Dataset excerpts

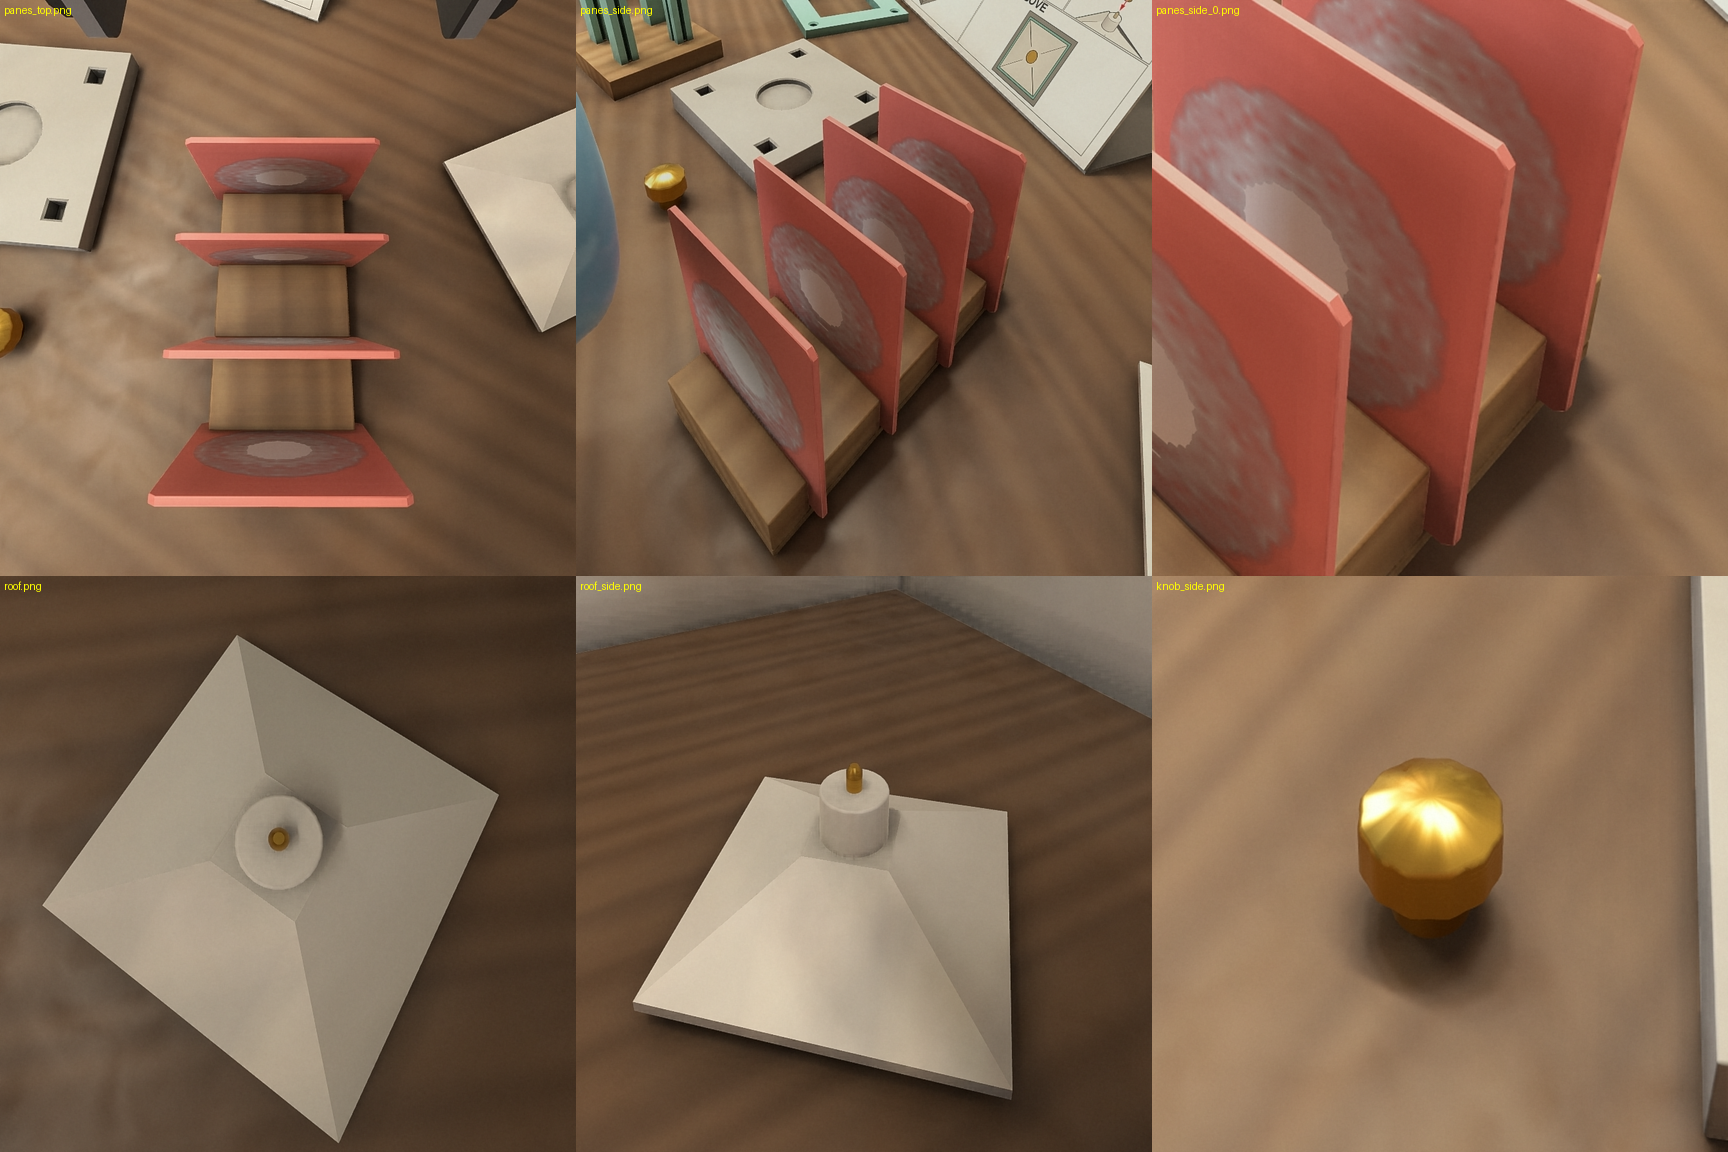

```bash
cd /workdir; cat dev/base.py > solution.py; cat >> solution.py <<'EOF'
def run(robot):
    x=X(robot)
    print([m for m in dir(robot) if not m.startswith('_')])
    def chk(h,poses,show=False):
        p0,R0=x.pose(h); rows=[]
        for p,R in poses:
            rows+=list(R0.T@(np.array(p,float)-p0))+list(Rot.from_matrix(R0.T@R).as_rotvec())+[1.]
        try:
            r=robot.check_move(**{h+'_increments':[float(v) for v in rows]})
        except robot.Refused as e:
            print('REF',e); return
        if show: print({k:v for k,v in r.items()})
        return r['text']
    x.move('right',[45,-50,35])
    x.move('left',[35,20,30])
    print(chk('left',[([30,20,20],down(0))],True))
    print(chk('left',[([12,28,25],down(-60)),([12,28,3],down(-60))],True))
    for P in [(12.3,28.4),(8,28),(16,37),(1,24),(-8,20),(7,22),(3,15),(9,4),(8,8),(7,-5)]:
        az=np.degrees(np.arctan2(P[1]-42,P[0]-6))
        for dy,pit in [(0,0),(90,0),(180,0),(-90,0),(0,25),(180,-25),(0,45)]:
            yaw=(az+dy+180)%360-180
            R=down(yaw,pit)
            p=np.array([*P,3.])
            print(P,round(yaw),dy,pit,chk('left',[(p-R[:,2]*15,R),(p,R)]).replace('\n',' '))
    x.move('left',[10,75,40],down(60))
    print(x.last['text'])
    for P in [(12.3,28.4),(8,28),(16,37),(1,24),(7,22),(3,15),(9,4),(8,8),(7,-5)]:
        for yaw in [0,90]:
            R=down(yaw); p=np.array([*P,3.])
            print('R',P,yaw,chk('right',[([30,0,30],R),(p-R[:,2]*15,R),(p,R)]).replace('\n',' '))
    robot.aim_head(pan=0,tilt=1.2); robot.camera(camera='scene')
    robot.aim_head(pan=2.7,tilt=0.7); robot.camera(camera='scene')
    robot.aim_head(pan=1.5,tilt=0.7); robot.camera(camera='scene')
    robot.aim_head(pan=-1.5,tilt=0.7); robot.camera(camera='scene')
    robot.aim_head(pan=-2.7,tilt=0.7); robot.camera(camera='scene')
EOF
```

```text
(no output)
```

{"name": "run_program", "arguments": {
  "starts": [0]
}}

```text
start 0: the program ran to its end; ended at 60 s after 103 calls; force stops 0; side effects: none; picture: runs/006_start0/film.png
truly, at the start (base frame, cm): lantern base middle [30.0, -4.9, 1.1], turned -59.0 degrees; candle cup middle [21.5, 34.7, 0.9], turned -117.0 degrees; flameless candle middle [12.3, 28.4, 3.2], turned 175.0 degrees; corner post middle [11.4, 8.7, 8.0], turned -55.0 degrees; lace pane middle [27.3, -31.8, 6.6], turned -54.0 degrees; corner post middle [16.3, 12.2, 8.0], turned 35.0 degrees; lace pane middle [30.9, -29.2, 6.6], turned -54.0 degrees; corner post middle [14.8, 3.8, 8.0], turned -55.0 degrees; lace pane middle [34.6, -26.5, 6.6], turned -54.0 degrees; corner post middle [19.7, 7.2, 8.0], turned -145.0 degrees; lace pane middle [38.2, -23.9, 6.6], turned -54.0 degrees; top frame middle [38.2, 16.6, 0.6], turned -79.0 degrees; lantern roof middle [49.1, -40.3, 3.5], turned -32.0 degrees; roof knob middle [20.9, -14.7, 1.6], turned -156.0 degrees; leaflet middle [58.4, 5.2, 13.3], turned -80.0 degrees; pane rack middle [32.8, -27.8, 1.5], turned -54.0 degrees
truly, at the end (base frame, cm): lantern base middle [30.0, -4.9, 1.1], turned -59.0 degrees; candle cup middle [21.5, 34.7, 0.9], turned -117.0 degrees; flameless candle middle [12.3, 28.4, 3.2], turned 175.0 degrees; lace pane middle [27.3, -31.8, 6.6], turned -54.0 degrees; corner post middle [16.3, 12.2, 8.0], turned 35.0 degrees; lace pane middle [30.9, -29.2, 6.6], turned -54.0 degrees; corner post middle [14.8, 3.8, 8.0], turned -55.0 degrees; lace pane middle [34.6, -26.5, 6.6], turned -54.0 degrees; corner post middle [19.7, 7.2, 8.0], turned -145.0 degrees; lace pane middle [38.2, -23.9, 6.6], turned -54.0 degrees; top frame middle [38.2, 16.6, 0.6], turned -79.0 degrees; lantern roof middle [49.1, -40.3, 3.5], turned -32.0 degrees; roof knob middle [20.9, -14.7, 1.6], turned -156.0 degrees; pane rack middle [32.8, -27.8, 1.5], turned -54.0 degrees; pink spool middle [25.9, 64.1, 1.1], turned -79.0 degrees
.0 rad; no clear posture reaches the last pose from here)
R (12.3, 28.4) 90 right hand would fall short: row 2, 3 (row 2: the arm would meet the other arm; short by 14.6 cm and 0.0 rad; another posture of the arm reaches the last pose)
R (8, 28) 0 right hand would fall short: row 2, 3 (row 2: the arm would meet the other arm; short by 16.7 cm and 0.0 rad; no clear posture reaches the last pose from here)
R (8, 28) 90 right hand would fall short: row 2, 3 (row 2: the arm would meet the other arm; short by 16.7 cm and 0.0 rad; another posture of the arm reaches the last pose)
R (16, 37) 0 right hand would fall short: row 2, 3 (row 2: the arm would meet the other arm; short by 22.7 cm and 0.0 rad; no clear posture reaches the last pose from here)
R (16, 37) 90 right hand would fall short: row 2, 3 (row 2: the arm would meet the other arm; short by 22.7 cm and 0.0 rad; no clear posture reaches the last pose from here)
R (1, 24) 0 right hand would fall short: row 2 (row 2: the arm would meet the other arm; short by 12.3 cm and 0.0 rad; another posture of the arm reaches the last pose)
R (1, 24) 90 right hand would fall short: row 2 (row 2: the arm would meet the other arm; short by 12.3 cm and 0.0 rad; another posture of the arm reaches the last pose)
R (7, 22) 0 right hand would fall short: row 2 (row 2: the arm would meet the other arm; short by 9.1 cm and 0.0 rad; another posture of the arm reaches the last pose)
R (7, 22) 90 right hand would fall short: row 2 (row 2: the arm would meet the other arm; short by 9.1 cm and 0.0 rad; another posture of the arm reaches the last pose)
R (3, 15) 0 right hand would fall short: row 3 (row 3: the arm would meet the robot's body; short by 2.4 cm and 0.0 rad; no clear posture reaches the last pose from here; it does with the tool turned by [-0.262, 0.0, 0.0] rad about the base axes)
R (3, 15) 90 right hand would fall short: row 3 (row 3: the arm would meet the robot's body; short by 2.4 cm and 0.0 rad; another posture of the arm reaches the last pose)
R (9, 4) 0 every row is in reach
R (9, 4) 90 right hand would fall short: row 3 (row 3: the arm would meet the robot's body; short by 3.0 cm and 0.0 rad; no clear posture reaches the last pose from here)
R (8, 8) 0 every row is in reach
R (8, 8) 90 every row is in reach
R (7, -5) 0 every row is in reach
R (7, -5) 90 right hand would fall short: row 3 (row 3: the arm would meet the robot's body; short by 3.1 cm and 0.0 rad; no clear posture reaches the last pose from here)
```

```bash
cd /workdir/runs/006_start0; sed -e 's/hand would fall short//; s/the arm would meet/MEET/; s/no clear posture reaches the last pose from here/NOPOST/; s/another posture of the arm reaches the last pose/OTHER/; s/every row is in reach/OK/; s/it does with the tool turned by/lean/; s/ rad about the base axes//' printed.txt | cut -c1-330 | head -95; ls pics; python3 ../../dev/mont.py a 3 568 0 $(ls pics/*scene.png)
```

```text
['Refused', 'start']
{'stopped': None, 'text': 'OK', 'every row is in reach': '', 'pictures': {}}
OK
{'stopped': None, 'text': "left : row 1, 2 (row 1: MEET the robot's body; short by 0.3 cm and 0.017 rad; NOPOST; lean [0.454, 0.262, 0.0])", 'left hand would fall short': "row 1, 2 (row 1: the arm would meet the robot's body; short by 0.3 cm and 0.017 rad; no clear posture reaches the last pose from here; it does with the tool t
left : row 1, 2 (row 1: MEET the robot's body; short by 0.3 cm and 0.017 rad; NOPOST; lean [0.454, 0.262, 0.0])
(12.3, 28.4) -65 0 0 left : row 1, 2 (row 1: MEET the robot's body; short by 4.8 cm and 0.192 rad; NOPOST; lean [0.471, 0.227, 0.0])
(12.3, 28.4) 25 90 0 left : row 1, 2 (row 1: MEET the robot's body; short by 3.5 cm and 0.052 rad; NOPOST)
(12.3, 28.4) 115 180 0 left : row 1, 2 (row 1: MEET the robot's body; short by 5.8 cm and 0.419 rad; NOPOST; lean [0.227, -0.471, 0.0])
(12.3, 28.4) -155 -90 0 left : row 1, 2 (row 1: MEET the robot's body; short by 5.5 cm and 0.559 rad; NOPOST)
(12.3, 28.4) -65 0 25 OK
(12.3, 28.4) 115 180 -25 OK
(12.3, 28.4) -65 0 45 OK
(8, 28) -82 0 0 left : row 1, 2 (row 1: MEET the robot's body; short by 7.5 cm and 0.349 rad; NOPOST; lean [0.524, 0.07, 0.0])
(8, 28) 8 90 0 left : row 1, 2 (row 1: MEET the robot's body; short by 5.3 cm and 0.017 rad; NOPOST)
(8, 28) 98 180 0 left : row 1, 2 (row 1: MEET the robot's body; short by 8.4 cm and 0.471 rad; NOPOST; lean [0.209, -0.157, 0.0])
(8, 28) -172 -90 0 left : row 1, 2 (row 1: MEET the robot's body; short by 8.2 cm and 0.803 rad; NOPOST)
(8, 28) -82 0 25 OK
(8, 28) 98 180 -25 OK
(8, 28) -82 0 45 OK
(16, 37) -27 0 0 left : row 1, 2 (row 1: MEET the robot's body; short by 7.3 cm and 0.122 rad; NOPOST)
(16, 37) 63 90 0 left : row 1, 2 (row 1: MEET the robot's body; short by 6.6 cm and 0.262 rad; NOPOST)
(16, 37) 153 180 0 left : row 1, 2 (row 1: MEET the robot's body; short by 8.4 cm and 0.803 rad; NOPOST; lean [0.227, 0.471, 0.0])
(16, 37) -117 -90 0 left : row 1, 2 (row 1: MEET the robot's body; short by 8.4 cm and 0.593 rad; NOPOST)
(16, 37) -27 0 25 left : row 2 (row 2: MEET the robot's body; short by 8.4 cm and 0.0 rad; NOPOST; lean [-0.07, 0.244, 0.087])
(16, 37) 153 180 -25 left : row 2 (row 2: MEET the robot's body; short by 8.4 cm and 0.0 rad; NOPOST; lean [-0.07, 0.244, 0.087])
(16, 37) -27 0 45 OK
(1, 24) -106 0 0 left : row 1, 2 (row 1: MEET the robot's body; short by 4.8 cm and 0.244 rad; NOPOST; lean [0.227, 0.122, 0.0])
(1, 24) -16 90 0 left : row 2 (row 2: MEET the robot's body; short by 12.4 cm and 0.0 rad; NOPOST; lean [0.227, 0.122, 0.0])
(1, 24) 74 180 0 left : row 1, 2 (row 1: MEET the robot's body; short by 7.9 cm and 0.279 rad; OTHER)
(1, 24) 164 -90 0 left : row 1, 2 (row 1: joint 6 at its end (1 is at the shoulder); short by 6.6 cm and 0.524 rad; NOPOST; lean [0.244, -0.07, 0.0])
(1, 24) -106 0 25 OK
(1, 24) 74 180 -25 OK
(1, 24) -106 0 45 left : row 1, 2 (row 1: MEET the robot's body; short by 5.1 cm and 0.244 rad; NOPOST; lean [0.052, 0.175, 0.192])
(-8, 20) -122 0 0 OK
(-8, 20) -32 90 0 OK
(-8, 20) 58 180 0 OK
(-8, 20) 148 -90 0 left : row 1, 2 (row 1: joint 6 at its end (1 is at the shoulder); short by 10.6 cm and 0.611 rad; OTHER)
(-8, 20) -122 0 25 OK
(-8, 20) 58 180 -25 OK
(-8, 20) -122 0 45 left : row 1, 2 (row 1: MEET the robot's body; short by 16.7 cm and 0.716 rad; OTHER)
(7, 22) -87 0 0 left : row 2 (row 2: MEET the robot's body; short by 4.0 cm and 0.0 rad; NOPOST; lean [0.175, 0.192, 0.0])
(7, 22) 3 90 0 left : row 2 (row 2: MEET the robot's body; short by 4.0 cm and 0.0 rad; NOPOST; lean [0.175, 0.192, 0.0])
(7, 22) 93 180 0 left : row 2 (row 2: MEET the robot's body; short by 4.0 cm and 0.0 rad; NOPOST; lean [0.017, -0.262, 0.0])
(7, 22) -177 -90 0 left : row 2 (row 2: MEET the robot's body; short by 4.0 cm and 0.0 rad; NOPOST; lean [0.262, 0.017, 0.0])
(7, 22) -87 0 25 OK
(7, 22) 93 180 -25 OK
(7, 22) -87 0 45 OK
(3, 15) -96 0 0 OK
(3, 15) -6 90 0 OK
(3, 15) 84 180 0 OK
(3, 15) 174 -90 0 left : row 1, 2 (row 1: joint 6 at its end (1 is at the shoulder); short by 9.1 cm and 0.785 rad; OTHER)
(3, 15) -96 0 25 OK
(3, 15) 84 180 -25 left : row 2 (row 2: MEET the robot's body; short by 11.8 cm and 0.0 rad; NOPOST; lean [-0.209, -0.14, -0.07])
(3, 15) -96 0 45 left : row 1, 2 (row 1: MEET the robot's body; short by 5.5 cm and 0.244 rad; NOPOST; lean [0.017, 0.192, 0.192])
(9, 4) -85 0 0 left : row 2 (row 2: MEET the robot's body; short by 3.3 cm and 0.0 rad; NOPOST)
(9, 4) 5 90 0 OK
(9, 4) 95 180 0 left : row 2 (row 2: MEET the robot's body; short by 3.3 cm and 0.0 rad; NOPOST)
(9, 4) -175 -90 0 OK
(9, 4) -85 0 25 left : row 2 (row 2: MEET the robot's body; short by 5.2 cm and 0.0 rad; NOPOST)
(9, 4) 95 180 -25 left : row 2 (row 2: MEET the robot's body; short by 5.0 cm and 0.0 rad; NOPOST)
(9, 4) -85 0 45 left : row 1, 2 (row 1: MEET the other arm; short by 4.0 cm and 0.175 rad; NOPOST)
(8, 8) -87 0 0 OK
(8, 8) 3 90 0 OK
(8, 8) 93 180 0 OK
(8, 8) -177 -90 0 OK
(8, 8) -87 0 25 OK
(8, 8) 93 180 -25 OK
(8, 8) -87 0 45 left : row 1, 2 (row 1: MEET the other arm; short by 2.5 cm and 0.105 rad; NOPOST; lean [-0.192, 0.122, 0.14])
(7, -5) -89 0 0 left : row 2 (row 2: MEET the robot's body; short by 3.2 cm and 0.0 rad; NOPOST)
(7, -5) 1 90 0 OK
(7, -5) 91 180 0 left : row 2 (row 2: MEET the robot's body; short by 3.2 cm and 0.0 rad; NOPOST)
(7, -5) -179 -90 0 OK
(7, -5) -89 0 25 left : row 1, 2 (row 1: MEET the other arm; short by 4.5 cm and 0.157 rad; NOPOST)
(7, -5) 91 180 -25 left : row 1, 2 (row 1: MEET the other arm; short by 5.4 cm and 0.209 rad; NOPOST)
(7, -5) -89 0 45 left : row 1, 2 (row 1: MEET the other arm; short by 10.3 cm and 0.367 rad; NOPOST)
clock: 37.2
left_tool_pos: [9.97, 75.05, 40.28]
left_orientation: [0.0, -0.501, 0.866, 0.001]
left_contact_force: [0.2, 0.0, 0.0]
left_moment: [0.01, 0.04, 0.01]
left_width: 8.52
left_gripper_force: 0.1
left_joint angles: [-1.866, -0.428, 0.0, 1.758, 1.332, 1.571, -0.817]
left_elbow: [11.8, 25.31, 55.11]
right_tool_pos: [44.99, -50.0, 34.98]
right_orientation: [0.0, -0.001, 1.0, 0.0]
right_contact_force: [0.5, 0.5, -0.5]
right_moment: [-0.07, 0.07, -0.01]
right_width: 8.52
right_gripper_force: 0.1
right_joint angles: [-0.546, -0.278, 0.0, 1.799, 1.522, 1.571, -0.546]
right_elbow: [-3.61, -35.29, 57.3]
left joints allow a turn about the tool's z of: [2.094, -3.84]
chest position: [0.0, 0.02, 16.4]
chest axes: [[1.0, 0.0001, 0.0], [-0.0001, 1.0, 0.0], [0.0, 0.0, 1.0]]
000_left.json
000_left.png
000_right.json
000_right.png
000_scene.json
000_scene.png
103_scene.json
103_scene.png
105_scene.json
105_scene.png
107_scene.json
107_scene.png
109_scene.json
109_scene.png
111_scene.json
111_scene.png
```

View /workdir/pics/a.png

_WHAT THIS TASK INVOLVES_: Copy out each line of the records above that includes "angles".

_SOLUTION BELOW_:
left_joint angles: [-1.866, -0.428, 0.0, 1.758, 1.332, 1.571, -0.817]
right_joint angles: [-0.546, -0.278, 0.0, 1.799, 1.522, 1.571, -0.546]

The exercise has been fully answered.